According to the Centers for Disease Control and Prevention, breakthrough cases are to be expected despite the effectiveness of vaccines.
“Even though a small percentage of fully vaccinated people will get sick, vaccination will protect most people from getting sick,” the C.D.C.’s website says. “There also is some evidence that vaccination may make illness less severe in people who get vaccinated but still get sick.”
The three absent coaches on Wednesday were the first-base coach Reggie Willits, the pitching coach Matt Blake and Nevin. Asymptomatic while in quarantine, Blake has still been taking part in pregame planning meetings over video calls and using text messages or FaceTime to communicate with pitchers.
The Yankees dipped into their player development staff, calling on people like the minor league coordinator Mario Garza and the director of pitching Sam Briend to help fill in the gaps on the coaching staff. The Yankees declined to name the four support staff members who had tested positive.

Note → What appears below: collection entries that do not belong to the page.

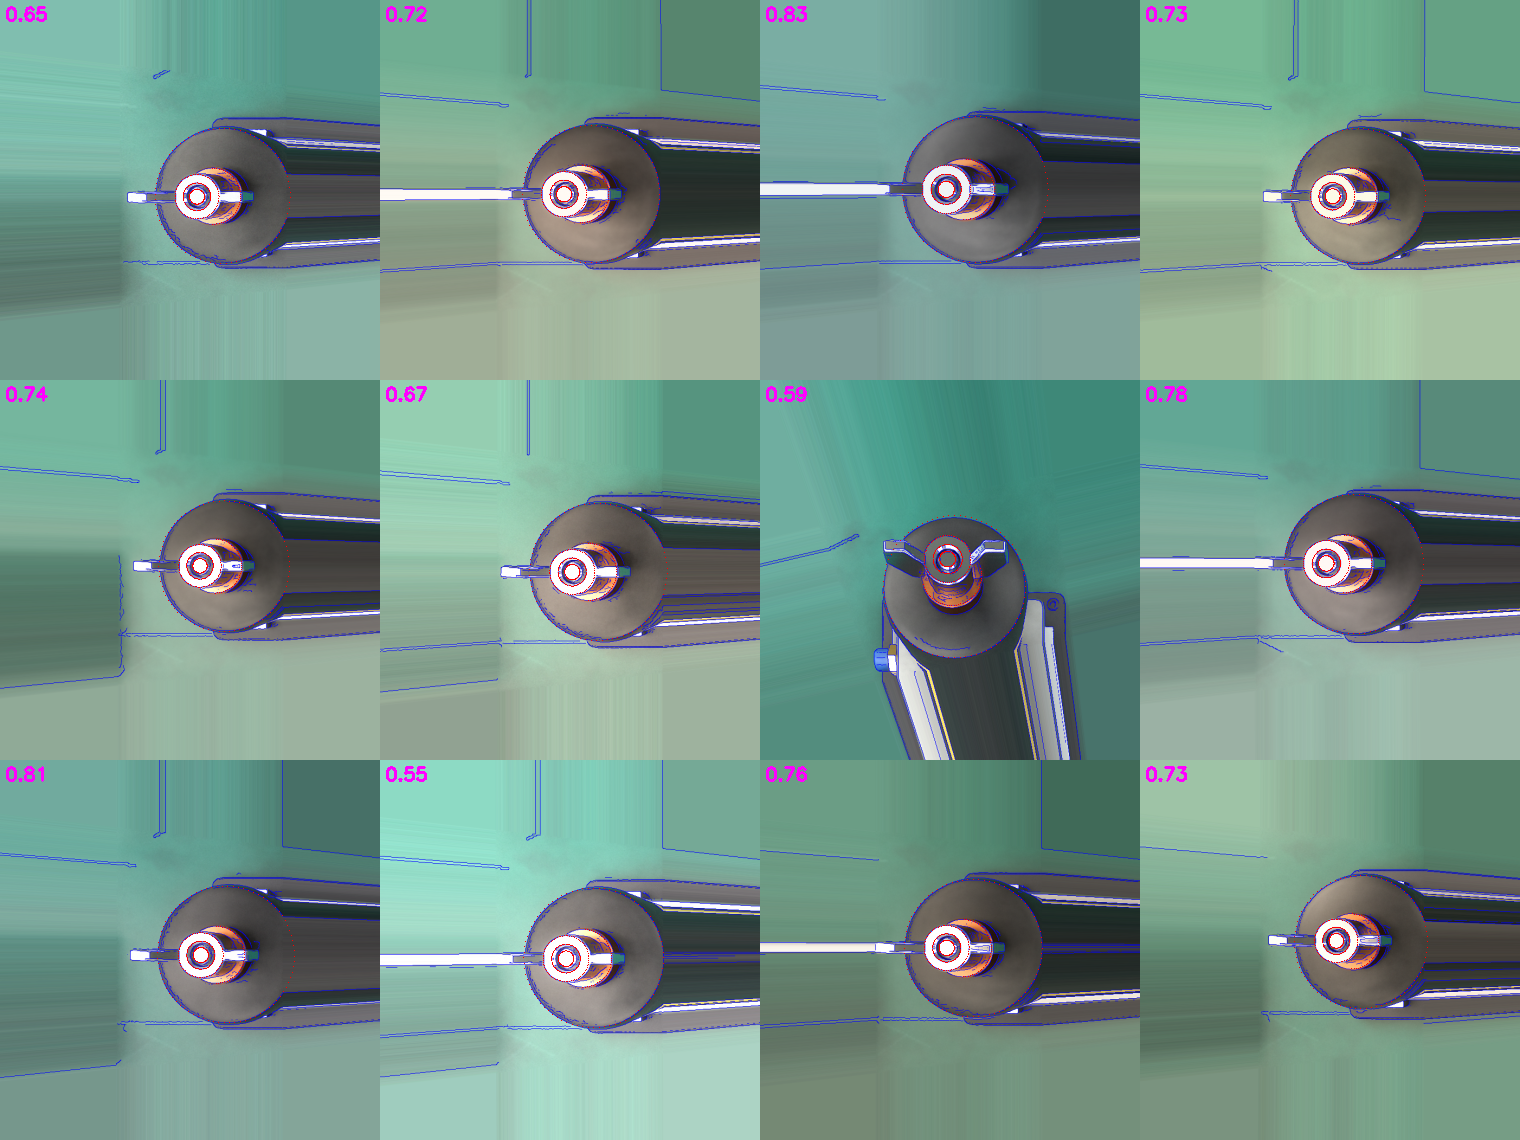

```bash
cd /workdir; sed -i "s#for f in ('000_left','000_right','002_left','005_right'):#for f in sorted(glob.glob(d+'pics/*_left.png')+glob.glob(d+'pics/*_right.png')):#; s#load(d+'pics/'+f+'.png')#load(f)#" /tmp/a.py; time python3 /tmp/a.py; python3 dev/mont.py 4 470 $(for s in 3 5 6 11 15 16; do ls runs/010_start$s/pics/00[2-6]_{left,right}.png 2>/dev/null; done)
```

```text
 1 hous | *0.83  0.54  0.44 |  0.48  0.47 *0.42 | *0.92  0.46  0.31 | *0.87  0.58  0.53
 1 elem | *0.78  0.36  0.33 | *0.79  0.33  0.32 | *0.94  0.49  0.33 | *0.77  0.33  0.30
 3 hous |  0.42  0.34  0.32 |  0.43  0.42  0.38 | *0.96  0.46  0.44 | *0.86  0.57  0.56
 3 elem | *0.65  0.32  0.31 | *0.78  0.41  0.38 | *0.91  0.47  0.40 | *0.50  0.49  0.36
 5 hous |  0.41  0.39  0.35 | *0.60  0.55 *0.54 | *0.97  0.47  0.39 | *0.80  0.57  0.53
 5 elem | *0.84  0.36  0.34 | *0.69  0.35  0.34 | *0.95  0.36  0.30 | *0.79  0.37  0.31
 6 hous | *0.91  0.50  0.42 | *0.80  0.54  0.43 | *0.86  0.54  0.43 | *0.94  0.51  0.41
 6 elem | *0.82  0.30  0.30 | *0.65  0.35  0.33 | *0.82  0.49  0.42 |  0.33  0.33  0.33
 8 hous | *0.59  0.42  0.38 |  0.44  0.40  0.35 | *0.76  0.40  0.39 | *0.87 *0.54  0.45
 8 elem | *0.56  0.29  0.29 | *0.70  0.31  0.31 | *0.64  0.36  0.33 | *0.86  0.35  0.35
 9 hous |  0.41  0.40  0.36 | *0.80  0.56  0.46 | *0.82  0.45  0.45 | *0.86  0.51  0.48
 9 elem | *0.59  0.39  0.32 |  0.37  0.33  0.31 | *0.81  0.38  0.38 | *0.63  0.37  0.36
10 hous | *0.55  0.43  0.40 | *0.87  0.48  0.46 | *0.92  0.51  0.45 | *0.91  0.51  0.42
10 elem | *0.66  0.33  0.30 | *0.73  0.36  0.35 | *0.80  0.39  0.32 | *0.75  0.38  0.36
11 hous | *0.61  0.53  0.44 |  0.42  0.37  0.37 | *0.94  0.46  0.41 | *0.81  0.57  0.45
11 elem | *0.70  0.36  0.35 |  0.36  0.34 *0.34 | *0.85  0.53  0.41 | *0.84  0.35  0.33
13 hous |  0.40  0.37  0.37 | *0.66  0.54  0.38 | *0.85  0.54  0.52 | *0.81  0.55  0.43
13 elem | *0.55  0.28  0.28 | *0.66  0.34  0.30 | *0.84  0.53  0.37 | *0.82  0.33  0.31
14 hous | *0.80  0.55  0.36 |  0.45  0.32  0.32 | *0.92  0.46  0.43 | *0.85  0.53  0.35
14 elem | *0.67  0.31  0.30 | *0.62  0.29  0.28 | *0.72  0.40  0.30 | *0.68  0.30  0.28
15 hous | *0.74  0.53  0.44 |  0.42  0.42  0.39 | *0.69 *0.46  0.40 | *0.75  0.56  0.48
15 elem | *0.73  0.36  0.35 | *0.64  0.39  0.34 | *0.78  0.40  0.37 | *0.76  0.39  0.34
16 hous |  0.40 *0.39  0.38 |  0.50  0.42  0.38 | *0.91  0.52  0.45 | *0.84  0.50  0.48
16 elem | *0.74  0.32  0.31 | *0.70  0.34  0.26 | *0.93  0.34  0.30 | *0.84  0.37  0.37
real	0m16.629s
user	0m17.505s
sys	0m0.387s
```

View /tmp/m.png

After Wednesday’s game, Boone said the team was still awaiting Torres’s test results. He had said Torres had already contracted the virus in December and had developed antibodies. The test results, which are checked by the committee, have been arriving at different times. Everyone in the Yankees’ traveling party, which is around 60 people, is being tested at least three times a day using polymerase chain reaction, saliva and rapid tests.
Even though several players and key staff members across M.L.B. have been reluctant to be vaccinated, the Yankees were among the five M.L.B. teams that reached the 85 percent threshold, the league and the players’ union said last week. Another seven would join them once they have reached the two-week mark after which vaccine recipients are considered fully vaccinated.
The relaxed rules allow, among other things, going without masks in the dugout or the bullpen, indoor dining and visitors at the team hotel.
Even having earned the relaxed rules, the Yankees reverted to stricter mask wearing and distancing at Tropicana Field on Tuesday and Wednesday. Taillon said he had warmed up in the outfield on Wednesday afternoon, instead of in the weight room, because he had wanted to avoid confined spaces.
“For a little bit there, we thought we were past it with all the vaccines and just the time we were removed from our vaccines, past the two-week threshold,” he said.
He added later: “Since we were past that threshold, we weren’t wearing our masks the same way we were when we were forced to. For a little bit there, we were getting pretty comfortable, because that’s what the rules called for. Now, we’ll tighten it back up and hopefully everyone stays safe, and we can keep this thing rolling.”